Elizabeth Holway Perks (1802-1846):
Elizabeth married William Robinson Carden, a cheesemonger of the City of London at South Stoke, Somerset on 26th May 1825.  The couple raised their family of 4 children at Stoke Newington, Middlesex:
William Perks Carden (1826-1869)
Robert Carden (1827-?)
Elizabeth Carden (1830-?)
Emily Carden (1832-?)
Sarah Carpenter Perks (1808-1867):
Sarah married dentist, Frederick Sandon of Sutton Coldfield, Warwickshire at South Stoke, Somerset in 1832.  They made their home in London where they were enumerated in the censuses of 1841-1861.  They didn't have any children and both died in the late 1860s.

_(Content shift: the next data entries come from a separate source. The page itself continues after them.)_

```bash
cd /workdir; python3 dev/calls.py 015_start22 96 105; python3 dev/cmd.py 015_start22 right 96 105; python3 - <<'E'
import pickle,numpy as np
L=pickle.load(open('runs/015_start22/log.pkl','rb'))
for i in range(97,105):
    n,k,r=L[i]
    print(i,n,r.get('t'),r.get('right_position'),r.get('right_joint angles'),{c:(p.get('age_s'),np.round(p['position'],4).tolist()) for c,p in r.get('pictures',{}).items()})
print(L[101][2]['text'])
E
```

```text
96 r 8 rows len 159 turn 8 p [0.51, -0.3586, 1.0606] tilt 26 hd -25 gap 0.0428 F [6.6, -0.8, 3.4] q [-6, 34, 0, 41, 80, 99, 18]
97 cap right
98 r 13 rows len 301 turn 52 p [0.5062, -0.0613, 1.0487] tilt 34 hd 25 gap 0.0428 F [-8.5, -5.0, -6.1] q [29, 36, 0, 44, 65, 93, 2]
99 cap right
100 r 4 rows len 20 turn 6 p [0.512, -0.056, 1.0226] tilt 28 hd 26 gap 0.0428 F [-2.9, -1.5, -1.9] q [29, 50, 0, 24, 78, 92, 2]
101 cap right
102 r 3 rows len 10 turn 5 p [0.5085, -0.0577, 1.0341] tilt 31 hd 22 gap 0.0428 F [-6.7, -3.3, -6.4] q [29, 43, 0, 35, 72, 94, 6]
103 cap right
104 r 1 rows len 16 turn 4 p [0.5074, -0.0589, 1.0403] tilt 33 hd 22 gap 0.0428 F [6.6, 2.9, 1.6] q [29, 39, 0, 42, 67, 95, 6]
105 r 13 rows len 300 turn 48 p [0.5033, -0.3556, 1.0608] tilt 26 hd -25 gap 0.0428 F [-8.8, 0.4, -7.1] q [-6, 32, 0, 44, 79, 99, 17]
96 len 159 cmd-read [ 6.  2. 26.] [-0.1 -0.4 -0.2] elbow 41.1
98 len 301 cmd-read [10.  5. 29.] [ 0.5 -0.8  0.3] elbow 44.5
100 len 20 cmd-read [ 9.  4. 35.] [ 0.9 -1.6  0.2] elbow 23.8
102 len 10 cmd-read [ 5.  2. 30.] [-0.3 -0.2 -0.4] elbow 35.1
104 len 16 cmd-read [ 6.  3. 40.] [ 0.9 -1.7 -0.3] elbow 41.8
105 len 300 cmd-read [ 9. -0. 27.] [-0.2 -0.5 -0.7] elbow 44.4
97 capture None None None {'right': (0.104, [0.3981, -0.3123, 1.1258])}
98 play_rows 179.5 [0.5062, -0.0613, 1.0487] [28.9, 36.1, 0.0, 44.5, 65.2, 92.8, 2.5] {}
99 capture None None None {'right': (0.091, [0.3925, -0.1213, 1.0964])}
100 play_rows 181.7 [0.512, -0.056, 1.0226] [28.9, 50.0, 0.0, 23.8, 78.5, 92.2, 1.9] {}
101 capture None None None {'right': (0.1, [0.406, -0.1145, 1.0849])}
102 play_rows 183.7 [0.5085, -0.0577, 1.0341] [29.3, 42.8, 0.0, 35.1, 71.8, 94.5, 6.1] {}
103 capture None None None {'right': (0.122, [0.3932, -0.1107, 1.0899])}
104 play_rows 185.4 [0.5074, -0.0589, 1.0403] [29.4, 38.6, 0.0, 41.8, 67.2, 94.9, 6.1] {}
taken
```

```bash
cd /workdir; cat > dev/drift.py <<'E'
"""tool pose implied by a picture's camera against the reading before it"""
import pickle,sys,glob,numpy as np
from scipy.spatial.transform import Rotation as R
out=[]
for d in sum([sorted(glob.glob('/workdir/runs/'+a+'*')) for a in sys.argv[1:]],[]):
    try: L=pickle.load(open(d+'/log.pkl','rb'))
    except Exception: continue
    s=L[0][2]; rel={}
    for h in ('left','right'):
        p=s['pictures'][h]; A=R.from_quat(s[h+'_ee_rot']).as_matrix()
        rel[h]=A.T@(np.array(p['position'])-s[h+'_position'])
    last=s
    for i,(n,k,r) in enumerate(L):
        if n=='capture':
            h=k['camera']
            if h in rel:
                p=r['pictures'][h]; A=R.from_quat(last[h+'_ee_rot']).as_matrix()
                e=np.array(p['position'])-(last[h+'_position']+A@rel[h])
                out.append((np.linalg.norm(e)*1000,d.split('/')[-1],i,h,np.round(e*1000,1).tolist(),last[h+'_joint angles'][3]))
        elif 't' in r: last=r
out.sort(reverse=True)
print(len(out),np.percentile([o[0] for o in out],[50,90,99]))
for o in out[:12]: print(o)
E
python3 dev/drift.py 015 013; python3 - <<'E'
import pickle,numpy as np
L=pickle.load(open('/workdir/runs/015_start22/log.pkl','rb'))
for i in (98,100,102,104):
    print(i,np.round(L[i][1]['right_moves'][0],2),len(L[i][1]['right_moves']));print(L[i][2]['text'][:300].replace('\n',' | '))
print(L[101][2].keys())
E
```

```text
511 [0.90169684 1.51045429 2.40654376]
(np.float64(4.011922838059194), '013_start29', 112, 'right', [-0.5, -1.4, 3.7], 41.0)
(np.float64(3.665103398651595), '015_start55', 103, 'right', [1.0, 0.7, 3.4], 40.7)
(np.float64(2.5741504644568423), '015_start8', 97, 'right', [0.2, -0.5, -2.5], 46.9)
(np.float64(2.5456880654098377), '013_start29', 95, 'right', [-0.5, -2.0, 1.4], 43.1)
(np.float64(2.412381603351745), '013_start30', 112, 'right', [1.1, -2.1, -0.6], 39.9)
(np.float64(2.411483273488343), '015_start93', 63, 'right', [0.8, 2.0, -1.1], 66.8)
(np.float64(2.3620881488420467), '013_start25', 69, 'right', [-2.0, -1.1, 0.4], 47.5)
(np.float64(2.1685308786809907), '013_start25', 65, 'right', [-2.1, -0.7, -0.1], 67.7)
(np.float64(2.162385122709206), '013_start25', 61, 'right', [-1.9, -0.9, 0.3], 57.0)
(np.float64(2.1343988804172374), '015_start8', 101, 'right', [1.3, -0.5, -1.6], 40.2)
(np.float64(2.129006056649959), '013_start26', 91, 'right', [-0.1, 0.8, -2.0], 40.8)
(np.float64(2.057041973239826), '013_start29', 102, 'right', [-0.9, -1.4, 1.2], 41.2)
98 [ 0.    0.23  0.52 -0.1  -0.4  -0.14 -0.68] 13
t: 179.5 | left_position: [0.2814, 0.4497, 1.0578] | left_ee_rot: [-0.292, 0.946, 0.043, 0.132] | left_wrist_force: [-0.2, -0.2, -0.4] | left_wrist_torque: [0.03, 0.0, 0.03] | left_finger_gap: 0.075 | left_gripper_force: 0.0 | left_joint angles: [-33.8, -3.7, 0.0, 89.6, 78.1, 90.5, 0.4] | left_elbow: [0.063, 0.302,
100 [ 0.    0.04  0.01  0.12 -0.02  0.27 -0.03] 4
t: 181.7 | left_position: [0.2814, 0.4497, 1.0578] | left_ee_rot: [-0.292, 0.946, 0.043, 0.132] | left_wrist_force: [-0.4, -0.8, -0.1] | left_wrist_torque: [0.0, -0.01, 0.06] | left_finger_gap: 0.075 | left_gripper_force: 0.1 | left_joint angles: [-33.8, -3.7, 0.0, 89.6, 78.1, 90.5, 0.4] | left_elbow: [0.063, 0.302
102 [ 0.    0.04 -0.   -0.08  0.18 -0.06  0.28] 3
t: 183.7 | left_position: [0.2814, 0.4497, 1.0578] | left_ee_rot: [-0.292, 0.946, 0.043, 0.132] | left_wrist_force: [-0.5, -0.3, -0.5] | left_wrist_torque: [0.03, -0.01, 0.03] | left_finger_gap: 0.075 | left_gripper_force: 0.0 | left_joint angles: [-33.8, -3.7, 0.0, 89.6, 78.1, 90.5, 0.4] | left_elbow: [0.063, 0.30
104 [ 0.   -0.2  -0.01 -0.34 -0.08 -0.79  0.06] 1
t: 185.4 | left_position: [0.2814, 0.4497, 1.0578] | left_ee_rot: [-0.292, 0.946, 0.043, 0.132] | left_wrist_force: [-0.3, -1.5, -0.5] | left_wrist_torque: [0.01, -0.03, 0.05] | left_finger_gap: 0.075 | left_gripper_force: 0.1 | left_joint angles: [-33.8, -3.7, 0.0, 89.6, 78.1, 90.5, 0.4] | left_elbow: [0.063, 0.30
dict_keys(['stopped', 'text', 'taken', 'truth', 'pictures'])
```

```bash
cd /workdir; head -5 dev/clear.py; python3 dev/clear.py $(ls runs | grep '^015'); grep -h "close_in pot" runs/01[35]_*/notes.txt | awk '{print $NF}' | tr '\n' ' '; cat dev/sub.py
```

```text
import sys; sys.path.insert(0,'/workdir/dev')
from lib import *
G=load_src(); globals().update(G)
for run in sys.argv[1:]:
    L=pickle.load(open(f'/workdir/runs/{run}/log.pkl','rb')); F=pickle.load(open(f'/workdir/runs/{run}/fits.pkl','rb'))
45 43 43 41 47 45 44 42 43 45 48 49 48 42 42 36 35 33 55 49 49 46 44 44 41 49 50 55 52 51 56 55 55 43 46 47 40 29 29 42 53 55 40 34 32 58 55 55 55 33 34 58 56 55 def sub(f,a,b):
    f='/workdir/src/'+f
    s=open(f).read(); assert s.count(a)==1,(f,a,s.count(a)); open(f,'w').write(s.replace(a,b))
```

Charlotte Rogers Perks (1810-1855):
Charlotte married draper & undertaker, Robert Bulgin of Bradford on Avon, Wiltshire circa 1834.  They set up business at Cheltenham in Gloucestershire, where their 3 children were born and raised.  After Charlotte's death, Robert lived in Surrey and later, London:
Robert Cadby Bulgin (1835-1901) married Catherine Dickson of Ireland & Swansea
James Bulgin (1837-1880) married Elise Louise Drogez of France
Elizabeth Ann Bulgin (1838-?) married Rev. Dr. James Hiles Hitchens of Bath
Charles Perks (c.1812-1831):
Died, aged only 19 years and is buried at St. Michael's Church, Monkton Combe.
Henry Perks (1815-1866):
Enumerated in the household of his older brother, Robert in the censuses of 1841 & 1851, Henry took over the family business in Monkton Combe after Robert's death in 1852.  The following year he married Emily Jones of Wiltshire and they had 3 children, the youngest of whom died in childhood.  Wife, Emily died in 1862 and Henry died in 1866, leaving 2 orphaned sons under the age of 12:
Dr. Robert Howell Perks (1854-1929) married Frances Mary Tregaskis of Swansea
Edward Perks (1856-?)
Elizabeth Emily Perks (1857-1861)
Dr. Edward Rogers Perks (1817-1889):
Admitted as a member of the Royal College of Surgeons in 1839, Edward spent most of his professional life in Portsea, Hampshire, where he gained a reputation as an obstetrician.  He was married twice:
Firstly to
Winifred Gilbert Livesey Ediss of Portsmouth in 1859 and after her death in 1882, he married Sarah Reed, also of Portsmouth, in 1885.  He didn't have any children.